The Lucas Oil Late Model Dirt Series is ecstatic to announce that a pair of new events has been added to the 2013 national schedule. The series will make its first-ever visits to Lakeside Speedway in Kansas City, KS and Hamilton County Speedway in Webster City, IA on Tuesday and Wednesday July 16th and 17th. Both events will feature 50-Lap main events and will pay $10,000 to win. Along with the stars of the Lucas Oil Late Model Dirt Series, both events will also feature the United States Modified Touring Series (USMTS).

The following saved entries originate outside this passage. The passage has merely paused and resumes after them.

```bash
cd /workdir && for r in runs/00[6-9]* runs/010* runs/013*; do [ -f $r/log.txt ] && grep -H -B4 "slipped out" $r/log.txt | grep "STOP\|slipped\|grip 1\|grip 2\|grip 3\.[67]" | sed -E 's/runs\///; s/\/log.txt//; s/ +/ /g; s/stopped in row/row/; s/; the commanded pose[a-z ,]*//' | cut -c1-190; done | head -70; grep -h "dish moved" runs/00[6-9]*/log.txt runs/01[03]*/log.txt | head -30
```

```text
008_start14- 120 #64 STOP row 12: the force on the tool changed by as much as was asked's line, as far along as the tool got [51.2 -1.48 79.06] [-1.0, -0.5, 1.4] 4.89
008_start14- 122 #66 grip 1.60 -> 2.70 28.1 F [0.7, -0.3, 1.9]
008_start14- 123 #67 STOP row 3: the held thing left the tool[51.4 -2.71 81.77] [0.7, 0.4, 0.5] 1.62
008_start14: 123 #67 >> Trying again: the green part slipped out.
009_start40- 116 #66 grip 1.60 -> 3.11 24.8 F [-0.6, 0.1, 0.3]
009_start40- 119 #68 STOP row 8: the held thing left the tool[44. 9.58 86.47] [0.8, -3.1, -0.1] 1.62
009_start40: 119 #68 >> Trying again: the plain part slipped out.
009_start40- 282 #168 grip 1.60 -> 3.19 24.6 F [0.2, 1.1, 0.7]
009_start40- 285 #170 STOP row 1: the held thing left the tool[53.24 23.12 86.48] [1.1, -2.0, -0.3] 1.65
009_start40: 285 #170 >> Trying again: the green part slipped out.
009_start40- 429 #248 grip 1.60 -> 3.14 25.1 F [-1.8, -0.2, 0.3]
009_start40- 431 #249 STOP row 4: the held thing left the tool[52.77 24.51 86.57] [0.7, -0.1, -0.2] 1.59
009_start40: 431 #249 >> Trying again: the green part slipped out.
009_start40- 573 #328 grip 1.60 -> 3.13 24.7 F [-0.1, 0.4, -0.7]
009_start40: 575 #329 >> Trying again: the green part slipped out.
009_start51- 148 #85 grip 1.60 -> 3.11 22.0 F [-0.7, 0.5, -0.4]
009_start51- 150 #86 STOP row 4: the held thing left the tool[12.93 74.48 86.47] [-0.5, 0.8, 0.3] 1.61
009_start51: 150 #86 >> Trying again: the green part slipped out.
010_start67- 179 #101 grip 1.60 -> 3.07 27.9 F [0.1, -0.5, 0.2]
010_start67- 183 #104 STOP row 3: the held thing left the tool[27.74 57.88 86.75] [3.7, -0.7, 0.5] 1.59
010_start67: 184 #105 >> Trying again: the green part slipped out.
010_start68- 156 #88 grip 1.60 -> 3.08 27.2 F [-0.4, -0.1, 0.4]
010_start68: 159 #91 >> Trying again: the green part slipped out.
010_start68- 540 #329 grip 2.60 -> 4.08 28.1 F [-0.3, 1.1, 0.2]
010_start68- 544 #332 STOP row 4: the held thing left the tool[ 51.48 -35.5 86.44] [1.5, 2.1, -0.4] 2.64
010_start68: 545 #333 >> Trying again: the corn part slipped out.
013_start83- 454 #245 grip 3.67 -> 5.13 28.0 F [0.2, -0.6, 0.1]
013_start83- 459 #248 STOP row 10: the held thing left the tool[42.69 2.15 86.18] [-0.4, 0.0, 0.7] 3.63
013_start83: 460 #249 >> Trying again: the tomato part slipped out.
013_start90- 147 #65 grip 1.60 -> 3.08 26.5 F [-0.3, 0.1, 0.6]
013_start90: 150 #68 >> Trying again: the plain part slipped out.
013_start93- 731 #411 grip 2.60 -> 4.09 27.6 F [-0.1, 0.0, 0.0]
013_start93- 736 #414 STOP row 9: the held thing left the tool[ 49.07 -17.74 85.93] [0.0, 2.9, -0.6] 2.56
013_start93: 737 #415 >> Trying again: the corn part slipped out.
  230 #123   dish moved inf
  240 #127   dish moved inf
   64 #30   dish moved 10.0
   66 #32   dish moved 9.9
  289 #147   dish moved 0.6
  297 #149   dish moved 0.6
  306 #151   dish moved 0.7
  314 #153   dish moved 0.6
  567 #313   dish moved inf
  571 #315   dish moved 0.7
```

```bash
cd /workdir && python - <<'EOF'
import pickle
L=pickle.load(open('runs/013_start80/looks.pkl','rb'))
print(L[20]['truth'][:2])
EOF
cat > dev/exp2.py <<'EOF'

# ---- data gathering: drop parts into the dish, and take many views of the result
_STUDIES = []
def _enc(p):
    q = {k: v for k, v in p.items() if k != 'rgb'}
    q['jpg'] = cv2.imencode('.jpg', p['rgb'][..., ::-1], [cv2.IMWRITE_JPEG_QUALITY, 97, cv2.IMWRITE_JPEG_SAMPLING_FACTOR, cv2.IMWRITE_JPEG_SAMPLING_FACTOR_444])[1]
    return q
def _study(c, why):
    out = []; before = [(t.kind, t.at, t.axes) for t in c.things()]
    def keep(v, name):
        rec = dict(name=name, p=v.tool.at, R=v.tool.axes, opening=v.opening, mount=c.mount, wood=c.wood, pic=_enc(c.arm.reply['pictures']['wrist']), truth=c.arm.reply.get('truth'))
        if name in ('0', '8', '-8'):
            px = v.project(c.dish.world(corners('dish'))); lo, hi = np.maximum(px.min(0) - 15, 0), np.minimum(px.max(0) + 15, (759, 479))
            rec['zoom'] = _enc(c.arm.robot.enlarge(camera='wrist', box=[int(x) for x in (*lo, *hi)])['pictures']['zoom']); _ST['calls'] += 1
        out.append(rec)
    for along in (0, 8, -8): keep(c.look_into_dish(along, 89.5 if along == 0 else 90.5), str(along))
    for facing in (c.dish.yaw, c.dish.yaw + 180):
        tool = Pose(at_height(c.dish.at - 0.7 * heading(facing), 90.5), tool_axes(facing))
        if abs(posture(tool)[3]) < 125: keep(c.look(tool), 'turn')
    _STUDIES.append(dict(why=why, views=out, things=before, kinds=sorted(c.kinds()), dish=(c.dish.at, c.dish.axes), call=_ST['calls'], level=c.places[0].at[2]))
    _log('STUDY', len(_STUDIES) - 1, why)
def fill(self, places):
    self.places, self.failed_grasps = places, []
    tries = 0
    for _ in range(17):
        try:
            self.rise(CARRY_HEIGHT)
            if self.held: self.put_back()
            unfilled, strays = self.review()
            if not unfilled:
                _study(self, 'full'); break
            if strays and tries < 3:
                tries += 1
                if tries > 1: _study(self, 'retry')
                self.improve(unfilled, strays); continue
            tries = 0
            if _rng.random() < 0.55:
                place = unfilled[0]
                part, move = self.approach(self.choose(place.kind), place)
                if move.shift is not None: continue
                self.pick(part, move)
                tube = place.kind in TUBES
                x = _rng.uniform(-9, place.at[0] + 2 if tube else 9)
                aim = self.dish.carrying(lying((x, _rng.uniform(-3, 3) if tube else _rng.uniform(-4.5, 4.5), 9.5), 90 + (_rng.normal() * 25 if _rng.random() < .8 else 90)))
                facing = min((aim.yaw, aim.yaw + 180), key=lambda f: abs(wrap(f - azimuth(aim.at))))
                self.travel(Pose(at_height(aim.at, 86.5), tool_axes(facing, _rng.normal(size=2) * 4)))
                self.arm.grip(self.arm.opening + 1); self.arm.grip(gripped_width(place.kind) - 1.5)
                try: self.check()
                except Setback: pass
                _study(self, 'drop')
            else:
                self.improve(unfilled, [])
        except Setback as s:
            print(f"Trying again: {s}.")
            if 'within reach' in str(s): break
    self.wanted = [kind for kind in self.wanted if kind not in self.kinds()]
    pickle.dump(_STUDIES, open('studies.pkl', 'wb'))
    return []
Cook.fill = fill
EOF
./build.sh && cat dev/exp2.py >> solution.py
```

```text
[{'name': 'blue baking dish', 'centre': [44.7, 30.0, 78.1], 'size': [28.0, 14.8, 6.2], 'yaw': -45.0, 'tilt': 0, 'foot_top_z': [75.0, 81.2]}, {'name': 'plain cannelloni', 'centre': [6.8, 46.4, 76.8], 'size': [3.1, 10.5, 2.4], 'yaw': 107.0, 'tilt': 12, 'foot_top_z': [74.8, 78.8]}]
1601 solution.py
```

This pair of mid-week events will make up part of the LOLMDS’ annual July Midwest swing, which begins at Tri-City Speedway in Pontoon Beach, IL and the “Diamond Nationals” at Lucas Oil Speedway in Wheatland, MO on Friday and Saturday, July 12th and 13th. The series then heads over to Lakeside and Hamilton County, before ending up at I-80 Speedway in Greenwood, NE on July 18-20th, for the “Silver Dollar Nationals”.
“We are very excited to add such great venues to our schedule, Lakeside Speedway and Hamilton County Speedway are both so historic in their communities and we look forward to being a part of these two venues, and having them as integral pieces of our Midwest swing in July,” stated Series Director, Ritchie Lewis.
The legendary Lakeside Speedway originally opened on April 17, 1955 at 92nd and Leavenworth Road. After closing for a few years, it reopened in 1961 and continued at the Leavenworth Road location through 1988, when the property was purchased. Lakeside Speedway then moved to its present location at 5615 Wolcott Drive Kansas City, Kansas. The move enabled not only construction of modern grandstands and a press box, but also provided room for an adjacent campground for racing fans. From 1989 to 1999 Lakeside operated as a half-mile asphalt track.
In 2000, it was again under new management, which converted the speedway to a slightly banked 3/8th mile dirt track. Since then, the track has seen many great racers in victory lane, including NASCAR star, Clint Bowyer, who won back-to-back modified track championships in 2001 and 2002. Mike Johnson and Don Marrs recently purchased the famed speed-plant, and look forward to the 2013 season with great enthusiasm and bringing the best talent in the country to the facility. For more information on Lakeside Speedway, log onto www.lakesidespeedway.net
The Historic Hamilton County Speedway is the oldest speedway in the state of Iowa. Auto racing began in Webster City when an Australian native, Rupert Jeffkins moved to town in the early 1900s to take a job at a local car dealership. He was a well-known racer in Australia, and brought his passion for the sport to the city, opening the speedway in July 1910. The track was on the west side of Webster City. The first night of racing featured both cars and motorcycles. Jeffkins left Webster City in the fall of 1910 and went on to make history at the national level two years later when he became a driver/ mechanic for famed racer Ralph DePalma. The DePalma car led the pack at the 1912 Indianapolis 500 nearly the entire race.
In 1938, work began on what is now the Hamilton County Speedway on the Hamilton County Fairgrounds. The speedway was a Work Progress Administration (WPA) project, according to Kayser. WPA funds paid for slightly more than half of the construction. The half-mile, semi-banked dirt track was completed in the spring of 1939, and the first races were held on the track in September of that year, and the historic facility has seen quality racing ever since. Webster City continues to be one of the major hubs of dirt track racing in Iowa. To check out Hamilton County Speedway, head over to www.hamiltoncospeedway.com.
A year ago, the Lucas Oil Late Model Dirt Series shared the spotlight with the USMTS Modifieds for the first time ever at the inaugural Silver Dollar Nationals. The event was a rousing success which kept fans talking well past July when Brian Birkhofer captured the top prize for the late models while Terry Phillips snagged the modified portion of the program while serving double-duty in both classes.
Building on that success, race fans throughout the Great Plains will now have a chance to catch the Best of the Best in both worlds at three tracks in three states over the course of five days.